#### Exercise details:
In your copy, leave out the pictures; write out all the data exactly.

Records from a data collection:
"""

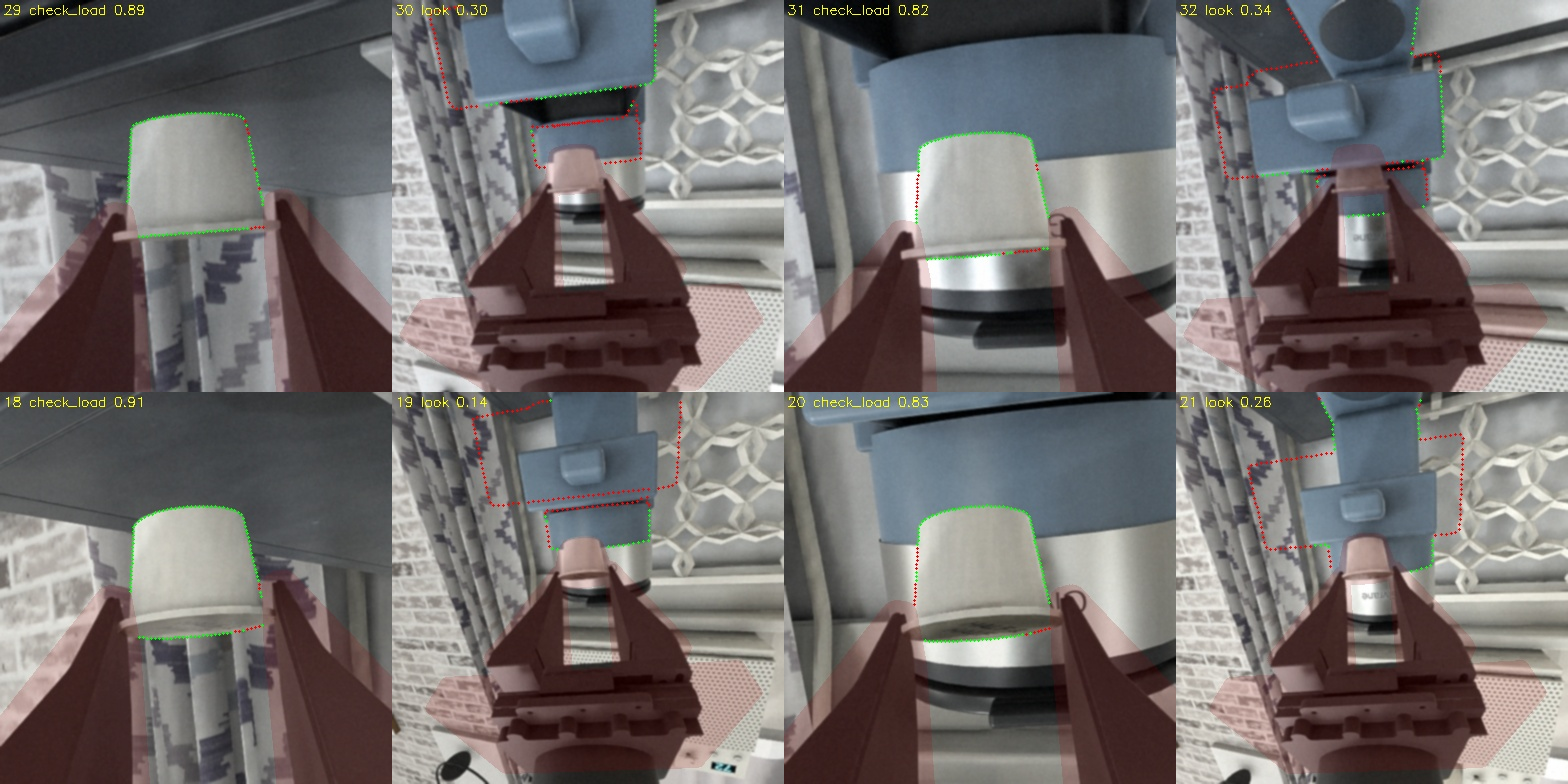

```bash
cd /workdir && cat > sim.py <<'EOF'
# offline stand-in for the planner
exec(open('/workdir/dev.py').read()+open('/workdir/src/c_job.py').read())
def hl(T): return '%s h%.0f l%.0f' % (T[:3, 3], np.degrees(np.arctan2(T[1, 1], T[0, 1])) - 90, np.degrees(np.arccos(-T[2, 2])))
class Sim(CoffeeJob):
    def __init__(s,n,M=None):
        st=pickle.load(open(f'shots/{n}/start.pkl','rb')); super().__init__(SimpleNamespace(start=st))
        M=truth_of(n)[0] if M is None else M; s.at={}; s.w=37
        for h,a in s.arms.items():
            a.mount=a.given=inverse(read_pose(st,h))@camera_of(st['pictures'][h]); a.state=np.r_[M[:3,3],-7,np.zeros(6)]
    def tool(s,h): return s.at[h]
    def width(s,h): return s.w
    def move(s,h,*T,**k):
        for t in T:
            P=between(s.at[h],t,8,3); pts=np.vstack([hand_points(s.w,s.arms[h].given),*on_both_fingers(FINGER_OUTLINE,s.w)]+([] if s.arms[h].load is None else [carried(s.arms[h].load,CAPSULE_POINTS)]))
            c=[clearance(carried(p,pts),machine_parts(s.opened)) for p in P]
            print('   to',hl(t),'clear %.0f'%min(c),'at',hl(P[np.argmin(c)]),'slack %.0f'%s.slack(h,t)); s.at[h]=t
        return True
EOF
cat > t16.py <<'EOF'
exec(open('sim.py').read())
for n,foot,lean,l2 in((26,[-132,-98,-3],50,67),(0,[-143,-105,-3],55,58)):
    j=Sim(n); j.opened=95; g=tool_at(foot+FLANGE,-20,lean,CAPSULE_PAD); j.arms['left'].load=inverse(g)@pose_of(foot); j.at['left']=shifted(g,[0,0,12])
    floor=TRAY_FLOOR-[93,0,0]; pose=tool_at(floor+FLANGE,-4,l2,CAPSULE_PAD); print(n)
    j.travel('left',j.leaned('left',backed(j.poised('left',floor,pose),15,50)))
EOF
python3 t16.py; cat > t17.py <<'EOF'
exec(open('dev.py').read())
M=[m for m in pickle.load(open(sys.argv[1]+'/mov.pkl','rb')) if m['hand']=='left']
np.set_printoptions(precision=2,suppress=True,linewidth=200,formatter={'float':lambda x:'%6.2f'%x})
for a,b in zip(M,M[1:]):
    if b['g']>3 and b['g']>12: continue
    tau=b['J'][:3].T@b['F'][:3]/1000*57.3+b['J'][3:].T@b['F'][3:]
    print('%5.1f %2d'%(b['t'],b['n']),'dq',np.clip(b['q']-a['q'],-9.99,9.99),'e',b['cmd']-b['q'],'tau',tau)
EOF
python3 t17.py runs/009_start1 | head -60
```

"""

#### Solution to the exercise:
```bash
cd /workdir && cat > sim.py <<'EOF'
# offline stand-in for the planner
exec(open('/workdir/dev.py').read()+open('/workdir/src/c_job.py').read())
def hl(T): return '%s h%.0f l%.0f' % (T[:3, 3], np.degrees(np.arctan2(T[1, 1], T[0, 1])) - 90, np.degrees(np.arccos(-T[2, 2])))
class Sim(CoffeeJob):
    def __init__(s,n,M=None):
        st=pickle.load(open(f'shots/{n}/start.pkl','rb')); super().__init__(SimpleNamespace(start=st))
        M=truth_of(n)[0] if M is None else M; s.at={}; s.w=37
        for h,a in s.arms.items():
            a.mount=a.given=inverse(read_pose(st,h))@camera_of(st['pictures'][h]); a.state=np.r_[M[:3,3],-7,np.zeros(6)]
    def tool(s,h): return s.at[h]
    def width(s,h): return s.w
    def move(s,h,*T,**k):
        for t in T:
            P=between(s.at[h],t,8,3); pts=np.vstack([hand_points(s.w,s.arms[h].given),*on_both_fingers(FINGER_OUTLINE,s.w)]+([] if s.arms[h].load is None else [carried(s.arms[h].load,CAPSULE_POINTS)]))
            c=[clearance(carried(p,pts),machine_parts(s.opened)) for p in P]
            print('   to',hl(t),'clear %.0f'%min(c),'at',hl(P[np.argmin(c)]),'slack %.0f'%s.slack(h,t)); s.at[h]=t
        return True
EOF
cat > t16.py <<'EOF'
exec(open('sim.py').read())
for n,foot,lean,l2 in((26,[-132,-98,-3],50,67),(0,[-143,-105,-3],55,58)):
    j=Sim(n); j.opened=95; g=tool_at(foot+FLANGE,-20,lean,CAPSULE_PAD); j.arms['left'].load=inverse(g)@pose_of(foot); j.at['left']=shifted(g,[0,0,12])
    floor=TRAY_FLOOR-[93,0,0]; pose=tool_at(floor+FLANGE,-4,l2,CAPSULE_PAD); print(n)
    j.travel('left',j.leaned('left',backed(j.poised('left',floor,pose),15,50)))
EOF
python3 t16.py; cat > t17.py <<'EOF'
exec(open('dev.py').read())
M=[m for m in pickle.load(open(sys.argv[1]+'/mov.pkl','rb')) if m['hand']=='left']
np.set_printoptions(precision=2,suppress=True,linewidth=200,formatter={'float':lambda x:'%6.2f'%x})
for a,b in zip(M,M[1:]):
    if b['g']>3 and b['g']>12: continue
    tau=b['J'][:3].T@b['F'][:3]/1000*57.3+b['J'][3:].T@b['F'][3:]
    print('%5.1f %2d'%(b['t'],b['n']),'dq',np.clip(b['q']-a['q'],-9.99,9.99),'e',b['cmd']-b['q'],'tau',tau)
EOF
python3 t17.py runs/009_start1 | head -60
```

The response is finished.